Your finished goods inventory affects process costing. The costing process becomes more complicated when you have inventory. Both WIP inventory and finished goods inventory may have a beginning balance. Each account may also have an ending inventory balance.

A manufacturer doesn’t usually start the month without partially completed products or end the month with all products sold. It can happen, but generally, it’s expected that manufacturing is a continuous process. So most firms always have a work in process balance (costs posted to the account).

For purposes of this discussion, the term percentage completed means work completed and costs incurred.

It’s a given that WIP at different stages has incurred different amounts of costs. Here are scenarios that may be in play:

  • Say your items in April beginning WIP inventory are 10 percent complete. During April, you complete them. This means that you spend the remaining 90 percent of their costs during April. Beginning inventory WIP has a different amount of costs to complete (90 percent to go) than items started during the period (100 percent to go), which are 0 percent complete and may or may not be complete when the period ends.

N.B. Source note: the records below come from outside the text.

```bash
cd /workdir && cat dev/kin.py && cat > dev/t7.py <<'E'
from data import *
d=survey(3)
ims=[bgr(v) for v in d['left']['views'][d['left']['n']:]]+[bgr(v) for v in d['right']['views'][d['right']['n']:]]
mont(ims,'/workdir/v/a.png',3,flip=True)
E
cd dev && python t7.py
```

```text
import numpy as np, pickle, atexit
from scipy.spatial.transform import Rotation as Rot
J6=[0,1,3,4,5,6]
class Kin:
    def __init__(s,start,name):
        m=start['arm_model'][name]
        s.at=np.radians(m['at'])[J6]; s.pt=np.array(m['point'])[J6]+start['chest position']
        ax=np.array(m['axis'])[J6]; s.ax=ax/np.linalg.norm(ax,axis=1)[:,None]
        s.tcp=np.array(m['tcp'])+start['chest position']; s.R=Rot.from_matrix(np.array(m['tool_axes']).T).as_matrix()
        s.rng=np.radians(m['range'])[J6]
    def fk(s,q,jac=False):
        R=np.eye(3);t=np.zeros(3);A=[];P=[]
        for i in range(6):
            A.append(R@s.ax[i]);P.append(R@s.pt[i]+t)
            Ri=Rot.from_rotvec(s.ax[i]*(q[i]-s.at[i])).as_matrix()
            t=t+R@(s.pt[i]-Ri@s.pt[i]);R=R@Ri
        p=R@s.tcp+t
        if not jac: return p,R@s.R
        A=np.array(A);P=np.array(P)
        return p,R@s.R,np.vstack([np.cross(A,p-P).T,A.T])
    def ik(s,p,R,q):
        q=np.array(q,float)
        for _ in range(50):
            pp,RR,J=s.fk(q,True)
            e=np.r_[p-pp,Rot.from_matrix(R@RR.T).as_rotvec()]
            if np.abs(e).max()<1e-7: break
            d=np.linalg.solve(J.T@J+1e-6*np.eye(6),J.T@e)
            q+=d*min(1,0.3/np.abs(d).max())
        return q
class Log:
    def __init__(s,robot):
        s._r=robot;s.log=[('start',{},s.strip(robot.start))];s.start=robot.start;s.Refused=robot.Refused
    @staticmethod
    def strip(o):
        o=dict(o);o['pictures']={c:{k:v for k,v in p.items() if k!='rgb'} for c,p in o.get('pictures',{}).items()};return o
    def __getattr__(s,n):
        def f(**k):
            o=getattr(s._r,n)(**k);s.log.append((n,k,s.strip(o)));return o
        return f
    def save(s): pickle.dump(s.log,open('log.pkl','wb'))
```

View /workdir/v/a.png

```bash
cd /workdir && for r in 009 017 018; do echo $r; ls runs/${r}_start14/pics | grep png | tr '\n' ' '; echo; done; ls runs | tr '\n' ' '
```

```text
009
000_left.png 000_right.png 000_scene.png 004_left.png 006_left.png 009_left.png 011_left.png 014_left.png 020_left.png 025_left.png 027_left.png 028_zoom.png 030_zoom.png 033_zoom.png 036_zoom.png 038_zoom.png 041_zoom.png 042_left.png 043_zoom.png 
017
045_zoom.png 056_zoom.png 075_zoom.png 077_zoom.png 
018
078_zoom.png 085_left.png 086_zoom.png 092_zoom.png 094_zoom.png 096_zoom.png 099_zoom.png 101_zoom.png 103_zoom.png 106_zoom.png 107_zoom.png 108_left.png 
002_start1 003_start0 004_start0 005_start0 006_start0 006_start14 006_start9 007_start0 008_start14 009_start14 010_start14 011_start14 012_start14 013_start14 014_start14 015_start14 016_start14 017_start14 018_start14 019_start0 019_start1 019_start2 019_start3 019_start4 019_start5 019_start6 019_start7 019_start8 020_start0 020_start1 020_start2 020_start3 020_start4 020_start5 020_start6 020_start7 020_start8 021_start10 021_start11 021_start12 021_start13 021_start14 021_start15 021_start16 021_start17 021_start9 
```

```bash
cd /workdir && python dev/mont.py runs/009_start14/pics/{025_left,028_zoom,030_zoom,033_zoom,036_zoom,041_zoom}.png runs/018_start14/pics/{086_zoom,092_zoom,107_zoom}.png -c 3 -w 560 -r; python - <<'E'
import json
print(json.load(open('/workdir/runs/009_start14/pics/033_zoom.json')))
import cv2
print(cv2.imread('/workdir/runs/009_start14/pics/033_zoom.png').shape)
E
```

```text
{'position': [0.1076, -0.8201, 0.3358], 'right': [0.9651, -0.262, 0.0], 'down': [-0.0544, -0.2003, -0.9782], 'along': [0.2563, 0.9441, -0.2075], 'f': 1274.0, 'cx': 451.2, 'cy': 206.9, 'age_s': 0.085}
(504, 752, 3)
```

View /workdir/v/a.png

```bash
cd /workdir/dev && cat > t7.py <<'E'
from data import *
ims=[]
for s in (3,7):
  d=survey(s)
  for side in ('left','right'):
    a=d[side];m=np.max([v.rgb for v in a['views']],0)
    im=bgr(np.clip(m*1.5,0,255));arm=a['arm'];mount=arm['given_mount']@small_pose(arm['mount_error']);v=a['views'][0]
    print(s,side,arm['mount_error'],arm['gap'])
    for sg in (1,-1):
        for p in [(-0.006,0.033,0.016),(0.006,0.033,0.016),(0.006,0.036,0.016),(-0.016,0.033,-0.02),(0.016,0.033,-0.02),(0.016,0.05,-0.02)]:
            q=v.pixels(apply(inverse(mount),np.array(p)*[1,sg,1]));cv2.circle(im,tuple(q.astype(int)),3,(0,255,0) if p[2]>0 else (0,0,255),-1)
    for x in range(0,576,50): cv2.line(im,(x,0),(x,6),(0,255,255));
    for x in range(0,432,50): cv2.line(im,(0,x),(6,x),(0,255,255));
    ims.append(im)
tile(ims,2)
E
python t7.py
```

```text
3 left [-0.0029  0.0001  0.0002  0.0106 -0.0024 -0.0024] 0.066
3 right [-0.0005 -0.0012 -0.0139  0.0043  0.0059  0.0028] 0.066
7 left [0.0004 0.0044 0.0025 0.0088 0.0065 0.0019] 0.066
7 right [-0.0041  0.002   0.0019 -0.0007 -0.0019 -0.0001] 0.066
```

  • If you start and complete an item in April, it accumulates 100 percent of its costs of production during the month, and that’s that.

  • At the end of April, any partially completed items are considered ending WIP. There’s bound to be WIP, because an efficient manufacturer usually starts making new units as soon as the machines and staff free up. Your April ending inventory is also the beginning inventory for May. Say the April ending inventory has incurred 30 percent of its costs. To complete the goods in May, you need to spend another 70 percent in costs.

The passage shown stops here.